Adventures of a London Despatch Rider, part three
by
, 8th May 2009 at 12:36 (1920 Views)
One of the best things about MM was the controller, though I forget his name. Usually controllers are ex riders so they know all the tricks, and they also know London well, very well indeed. MM controller was great. He never pushed you, enjoyed a sharp dry wit, (really important when it was dark, miserable and chucking down), was on your side in difficult deliveries and kept his humour when you’d deliver to the Barbican. The Barbican is a sprawling concrete acreage of 70’s tower blocks, no entries, blank doors and identical endless corridors. No matter how you approached it’s always the wrong end and nobody was ever around to sign. Oh and your radio cracked out. In the Barbican no one can hear you scream, especially inside a helmet.
He would also get onto the ambulance fast when a rider went down. Radio discipline was always very good but you could hear the silence when this happened, wondering if you were near enough to help, how bad, and which call sign was absent. Either way jobs still had to be delivered and your part in life had to go on; money had to be earnt, the rent paid etc. London doesn't stop. Some places were notorious, the Hammersmith flyover for me. Very greasy in the first rain with that razor steel amoco barrier and no real hard shoulder to slide off onto safety, meaning traffic behind would roll over you. By and large a fall is OK even at high speed, it really depends on what you hit and what hits you when sliding along on the deck. I always smelt fear there and it took everything I had to relax and let the Honda find it's own way, especially coming into town on that last downwards bit. I can see the rear of those lorries approaching now.

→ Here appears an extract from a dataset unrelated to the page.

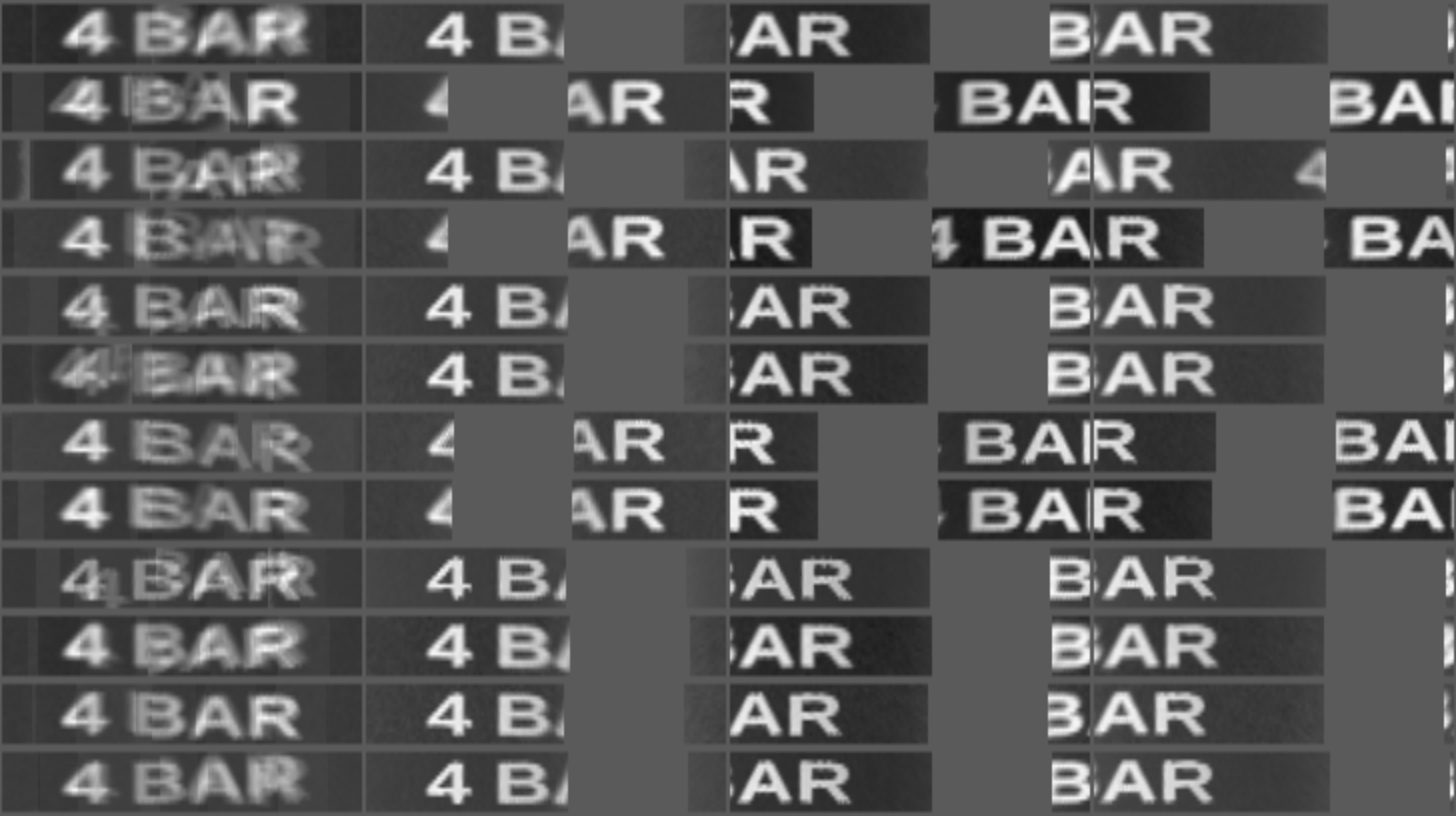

Only once did the controller ask for urgency and that was to get a passport to Terminal Three from E4. By some fluke the route out onto the Hammersmith (dry for a change) flyover and the M4 was, by bike standards free running. I kept things easy on the motorway (pure fiction here) at around 85/90 mph as a speed booking wouldn't get the passport delivered. Turning off through a couple of quick roundabouts and things were still going well, a bit too well I thought and sure enough two cars pranged on the next roundabout. No one seemed injured and I jetted off down the dual carrageway right into a waiting bike cop on the next roundabout, the one with Concorde on it. I pulled up right under his nose sharpish like and told him (though the helmet) about the accident. He seemed taken a bit on the back foot by this and said he already knew about it. I thought about asking why he wasn't there helping, but not pushing my luck, I engaged first, nodded, waved, then zoomed off (well not too speedy) into the chaos of Terminal Three. It was a disbelieving and very relieved customer I found. We picked each other out more or less the same time no doubt helped a full helmeted human clutching a package in such a security conscious zone. I think the whole job one way took well under 30 minutes, it was one of those rare days when even the traffic lights were in phase. On the return, again pure fiction, just before the motorway ended and no speed cameras with not much traffic, I let the Honda loose. It was just quick as my CBX1000, but felt so much safer and with half it's cc, now where were those French Nuns in their 2CV?